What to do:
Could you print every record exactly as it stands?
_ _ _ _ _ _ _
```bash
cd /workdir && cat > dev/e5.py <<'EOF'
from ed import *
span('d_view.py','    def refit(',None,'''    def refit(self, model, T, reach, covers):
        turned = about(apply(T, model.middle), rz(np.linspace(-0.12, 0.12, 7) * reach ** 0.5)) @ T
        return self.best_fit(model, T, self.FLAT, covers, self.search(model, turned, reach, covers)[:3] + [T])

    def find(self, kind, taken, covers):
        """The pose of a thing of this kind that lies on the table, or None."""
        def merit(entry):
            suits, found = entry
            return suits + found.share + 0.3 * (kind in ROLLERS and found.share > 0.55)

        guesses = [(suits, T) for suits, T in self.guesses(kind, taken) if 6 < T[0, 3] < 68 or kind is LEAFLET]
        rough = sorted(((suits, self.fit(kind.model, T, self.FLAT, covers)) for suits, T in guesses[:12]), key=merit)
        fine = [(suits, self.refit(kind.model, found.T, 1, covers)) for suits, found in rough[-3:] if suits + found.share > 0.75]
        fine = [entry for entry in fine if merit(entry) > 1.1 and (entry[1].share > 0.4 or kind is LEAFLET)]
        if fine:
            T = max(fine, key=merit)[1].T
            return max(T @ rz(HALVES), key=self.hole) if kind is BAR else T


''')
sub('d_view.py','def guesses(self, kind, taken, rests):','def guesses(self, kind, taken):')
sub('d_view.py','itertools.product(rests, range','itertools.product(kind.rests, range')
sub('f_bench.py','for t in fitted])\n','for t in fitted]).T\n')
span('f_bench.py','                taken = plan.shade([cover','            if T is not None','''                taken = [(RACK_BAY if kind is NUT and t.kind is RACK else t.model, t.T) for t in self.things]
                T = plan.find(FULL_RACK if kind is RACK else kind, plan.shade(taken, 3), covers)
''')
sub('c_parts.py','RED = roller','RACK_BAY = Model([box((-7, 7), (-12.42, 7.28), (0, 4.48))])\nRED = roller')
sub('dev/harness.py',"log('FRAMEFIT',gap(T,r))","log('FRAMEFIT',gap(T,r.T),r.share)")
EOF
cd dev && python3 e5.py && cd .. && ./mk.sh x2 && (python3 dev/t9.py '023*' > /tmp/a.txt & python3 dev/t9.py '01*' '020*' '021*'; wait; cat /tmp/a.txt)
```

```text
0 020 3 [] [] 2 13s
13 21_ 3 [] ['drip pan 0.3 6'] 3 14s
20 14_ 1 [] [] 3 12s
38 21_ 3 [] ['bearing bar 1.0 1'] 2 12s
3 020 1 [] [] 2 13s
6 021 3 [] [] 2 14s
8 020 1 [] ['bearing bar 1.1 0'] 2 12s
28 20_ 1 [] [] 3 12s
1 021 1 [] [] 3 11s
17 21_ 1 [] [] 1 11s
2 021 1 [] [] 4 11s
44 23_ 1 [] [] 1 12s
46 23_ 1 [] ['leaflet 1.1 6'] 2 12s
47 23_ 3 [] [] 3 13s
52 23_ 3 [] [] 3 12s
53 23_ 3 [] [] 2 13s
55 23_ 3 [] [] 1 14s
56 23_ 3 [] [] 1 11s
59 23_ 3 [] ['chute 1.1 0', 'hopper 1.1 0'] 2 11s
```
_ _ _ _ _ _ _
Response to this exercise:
```bash
cd /workdir && cat > dev/e5.py <<'EOF'
from ed import *
span('d_view.py','    def refit(',None,'''    def refit(self, model, T, reach, covers):
        turned = about(apply(T, model.middle), rz(np.linspace(-0.12, 0.12, 7) * reach ** 0.5)) @ T
        return self.best_fit(model, T, self.FLAT, covers, self.search(model, turned, reach, covers)[:3] + [T])

    def find(self, kind, taken, covers):
        """The pose of a thing of this kind that lies on the table, or None."""
        def merit(entry):
            suits, found = entry
            return suits + found.share + 0.3 * (kind in ROLLERS and found.share > 0.55)

        guesses = [(suits, T) for suits, T in self.guesses(kind, taken) if 6 < T[0, 3] < 68 or kind is LEAFLET]
        rough = sorted(((suits, self.fit(kind.model, T, self.FLAT, covers)) for suits, T in guesses[:12]), key=merit)
        fine = [(suits, self.refit(kind.model, found.T, 1, covers)) for suits, found in rough[-3:] if suits + found.share > 0.75]
        fine = [entry for entry in fine if merit(entry) > 1.1 and (entry[1].share > 0.4 or kind is LEAFLET)]
        if fine:
            T = max(fine, key=merit)[1].T
            return max(T @ rz(HALVES), key=self.hole) if kind is BAR else T


''')
sub('d_view.py','def guesses(self, kind, taken, rests):','def guesses(self, kind, taken):')
sub('d_view.py','itertools.product(rests, range','itertools.product(kind.rests, range')
sub('f_bench.py','for t in fitted])\n','for t in fitted]).T\n')
span('f_bench.py','                taken = plan.shade([cover','            if T is not None','''                taken = [(RACK_BAY if kind is NUT and t.kind is RACK else t.model, t.T) for t in self.things]
                T = plan.find(FULL_RACK if kind is RACK else kind, plan.shade(taken, 3), covers)
''')
sub('c_parts.py','RED = roller','RACK_BAY = Model([box((-7, 7), (-12.42, 7.28), (0, 4.48))])\nRED = roller')
sub('dev/harness.py',"log('FRAMEFIT',gap(T,r))","log('FRAMEFIT',gap(T,r.T),r.share)")
EOF
cd dev && python3 e5.py && cd .. && ./mk.sh x2 && (python3 dev/t9.py '023*' > /tmp/a.txt & python3 dev/t9.py '01*' '020*' '021*'; wait; cat /tmp/a.txt)
```

```text
0 020 3 [] [] 2 13s
13 21_ 3 [] ['drip pan 0.3 6'] 3 14s
20 14_ 1 [] [] 3 12s
38 21_ 3 [] ['bearing bar 1.0 1'] 2 12s
3 020 1 [] [] 2 13s
6 021 3 [] [] 2 14s
8 020 1 [] ['bearing bar 1.1 0'] 2 12s
28 20_ 1 [] [] 3 12s
1 021 1 [] [] 3 11s
17 21_ 1 [] [] 1 11s
2 021 1 [] [] 4 11s
44 23_ 1 [] [] 1 12s
46 23_ 1 [] ['leaflet 1.1 6'] 2 12s
47 23_ 3 [] [] 3 13s
52 23_ 3 [] [] 3 12s
53 23_ 3 [] [] 2 13s
55 23_ 3 [] [] 1 14s
56 23_ 3 [] [] 1 11s
59 23_ 3 [] ['chute 1.1 0', 'hopper 1.1 0'] 2 11s
```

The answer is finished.